65. The method according to claim 64, further characterized in that the disease or disorder is selected from at least the group consisting of: macular degeneration (DM), age-related macular degeneration (AMD), ischemic reperfusion injury, arthritis, rheumatoid arthritis, lupus, ulcerative colitis, stroke, postoperative systemic inflammatory syndrome, asthma, allergic asthma, chronic obstructive pulmonary disease (COPD), paroxysmal nocturnal hemoglobinuria (PNH) syndrome, myasthenia gravis, neuromyelitis optica (NMO), multiple sclerosis, delayed graft function, antibody-mediated rejection, atypical hemolytic uremic syndrome (aHUS), central retinal vein occlusion (CRVO), central retinal artery occlusion (GRAO), epidermolysis bullosa, sepsis, organ transplantation, inflammation (including, but not limited to, inflammation associated with cardiopulmonary bypass surgery and dialysis). renal),C3 glomerulopathy, membranous nephropathy, IgA nephropathy, glomerulonephritis (including, but not limited to, antineutrophil cytoplasmic antibody (ANCA)-mediated glomerulonephritis, lupus nephritis and combinations thereof), ANCA-mediated vasculitis, Shiga toxin-induced HUS and antiphospholipid antibody-induced pregnancy loss, or any combination thereof.

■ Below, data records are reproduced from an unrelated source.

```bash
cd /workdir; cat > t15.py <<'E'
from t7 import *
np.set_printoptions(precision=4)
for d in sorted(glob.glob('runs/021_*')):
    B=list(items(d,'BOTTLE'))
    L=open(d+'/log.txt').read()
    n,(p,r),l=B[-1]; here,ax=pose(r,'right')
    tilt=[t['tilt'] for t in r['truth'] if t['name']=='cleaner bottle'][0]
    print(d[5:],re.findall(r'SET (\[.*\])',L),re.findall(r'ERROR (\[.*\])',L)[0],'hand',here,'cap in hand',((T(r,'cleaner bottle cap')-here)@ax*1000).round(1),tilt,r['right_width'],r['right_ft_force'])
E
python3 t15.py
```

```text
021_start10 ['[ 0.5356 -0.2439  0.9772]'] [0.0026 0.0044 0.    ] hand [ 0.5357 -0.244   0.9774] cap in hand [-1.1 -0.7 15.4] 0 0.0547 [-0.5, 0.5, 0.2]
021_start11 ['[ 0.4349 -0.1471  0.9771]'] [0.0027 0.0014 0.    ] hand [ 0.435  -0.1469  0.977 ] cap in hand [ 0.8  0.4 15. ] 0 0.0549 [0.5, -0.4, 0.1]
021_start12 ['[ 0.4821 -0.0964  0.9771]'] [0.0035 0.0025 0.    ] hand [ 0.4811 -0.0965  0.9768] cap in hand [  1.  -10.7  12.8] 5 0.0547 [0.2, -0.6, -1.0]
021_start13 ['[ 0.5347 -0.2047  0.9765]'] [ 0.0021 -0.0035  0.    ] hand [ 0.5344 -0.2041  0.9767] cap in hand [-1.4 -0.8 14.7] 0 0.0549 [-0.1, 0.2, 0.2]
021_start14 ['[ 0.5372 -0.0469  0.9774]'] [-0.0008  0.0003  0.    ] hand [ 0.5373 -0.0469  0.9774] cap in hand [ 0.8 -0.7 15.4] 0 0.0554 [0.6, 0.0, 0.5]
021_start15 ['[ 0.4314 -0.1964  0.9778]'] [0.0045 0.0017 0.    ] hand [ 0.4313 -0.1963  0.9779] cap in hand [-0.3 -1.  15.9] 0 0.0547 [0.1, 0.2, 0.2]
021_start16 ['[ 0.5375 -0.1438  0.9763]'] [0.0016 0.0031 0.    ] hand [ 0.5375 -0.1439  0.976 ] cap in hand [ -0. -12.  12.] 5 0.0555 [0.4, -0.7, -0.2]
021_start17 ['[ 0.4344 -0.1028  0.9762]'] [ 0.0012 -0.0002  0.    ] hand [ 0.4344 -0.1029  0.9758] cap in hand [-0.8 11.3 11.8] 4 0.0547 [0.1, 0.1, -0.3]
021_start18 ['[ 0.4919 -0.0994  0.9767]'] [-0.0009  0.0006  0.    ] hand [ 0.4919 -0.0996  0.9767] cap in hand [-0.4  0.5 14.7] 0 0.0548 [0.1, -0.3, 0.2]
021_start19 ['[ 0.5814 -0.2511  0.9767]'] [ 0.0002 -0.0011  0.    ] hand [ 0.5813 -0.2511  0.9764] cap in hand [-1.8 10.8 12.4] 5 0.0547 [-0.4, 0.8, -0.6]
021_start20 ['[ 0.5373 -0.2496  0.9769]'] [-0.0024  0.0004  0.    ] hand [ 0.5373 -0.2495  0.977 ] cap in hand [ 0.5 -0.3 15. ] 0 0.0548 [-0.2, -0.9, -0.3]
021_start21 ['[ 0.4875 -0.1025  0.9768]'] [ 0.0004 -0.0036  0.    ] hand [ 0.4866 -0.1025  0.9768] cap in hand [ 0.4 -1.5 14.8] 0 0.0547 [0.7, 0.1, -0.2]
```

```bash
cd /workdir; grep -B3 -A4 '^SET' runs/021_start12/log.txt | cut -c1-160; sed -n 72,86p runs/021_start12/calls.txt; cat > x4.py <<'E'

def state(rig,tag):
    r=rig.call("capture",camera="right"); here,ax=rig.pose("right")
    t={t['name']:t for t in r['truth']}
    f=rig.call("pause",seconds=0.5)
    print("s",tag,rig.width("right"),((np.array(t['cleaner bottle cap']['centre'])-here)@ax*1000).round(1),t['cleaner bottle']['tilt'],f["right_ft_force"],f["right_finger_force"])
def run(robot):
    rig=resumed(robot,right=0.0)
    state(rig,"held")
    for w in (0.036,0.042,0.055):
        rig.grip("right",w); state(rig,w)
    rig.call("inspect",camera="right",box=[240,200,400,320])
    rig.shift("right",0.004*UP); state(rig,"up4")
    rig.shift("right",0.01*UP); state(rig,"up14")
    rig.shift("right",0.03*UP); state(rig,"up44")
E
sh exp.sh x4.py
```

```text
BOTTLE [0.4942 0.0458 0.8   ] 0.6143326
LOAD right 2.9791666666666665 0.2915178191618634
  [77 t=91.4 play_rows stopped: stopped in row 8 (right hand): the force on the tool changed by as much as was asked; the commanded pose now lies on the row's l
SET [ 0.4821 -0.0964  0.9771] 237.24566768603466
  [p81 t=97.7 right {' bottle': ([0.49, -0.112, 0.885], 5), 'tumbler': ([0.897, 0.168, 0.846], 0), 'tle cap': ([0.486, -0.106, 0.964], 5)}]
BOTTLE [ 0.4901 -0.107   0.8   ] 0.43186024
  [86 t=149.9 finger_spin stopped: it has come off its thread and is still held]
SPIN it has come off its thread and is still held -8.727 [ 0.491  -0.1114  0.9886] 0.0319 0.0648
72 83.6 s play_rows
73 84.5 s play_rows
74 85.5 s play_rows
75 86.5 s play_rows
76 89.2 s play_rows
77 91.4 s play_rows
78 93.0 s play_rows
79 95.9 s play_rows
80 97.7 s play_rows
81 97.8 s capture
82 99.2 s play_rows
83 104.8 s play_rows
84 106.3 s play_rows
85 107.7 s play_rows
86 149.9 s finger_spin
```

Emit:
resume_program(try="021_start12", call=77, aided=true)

66. A method for reducing the activity of an individual's complement system, wherein the method comprises administering an antibody to the individual by means of a route of administration selected from the group consisting of enteral administration, parenteral administration and a combination thereof, and wherein the antibody is the antibody of any one of claims 1 to 63.

67. The method according to claim 66, further characterized in that the antibody is a fragment of the antibody selected from the group consisting of Fab, Fab', F(ab)2, F(ab')2, scFv, and combinations thereof.

68. A cell comprising the antibody of at least one of claims 1 to 63.

69. The cell according to claim 68, further characterized in that the cell produces the antibody of at least one of claims 1 to 63.

70. The cell according to claim 69, further characterized in that the cell is a hybridoma.

71. A genetically modified non-human animal that expresses human C5.

72. The genetically modified non-human animal according to claim 71, further characterized in that the non-human animal is a rodent.

73. The genetically modified non-human animal according to claim 72, further characterized in that the non-human animal is a mouse.

74. The genetically modified non-human animal according to claim 72, further characterized in that the non-human animal is a NOD / SCID mouse.

75. The genetically modified non-human animal according to claim 72, further characterized in that the non-human animal is an FcRn / SCID mouse.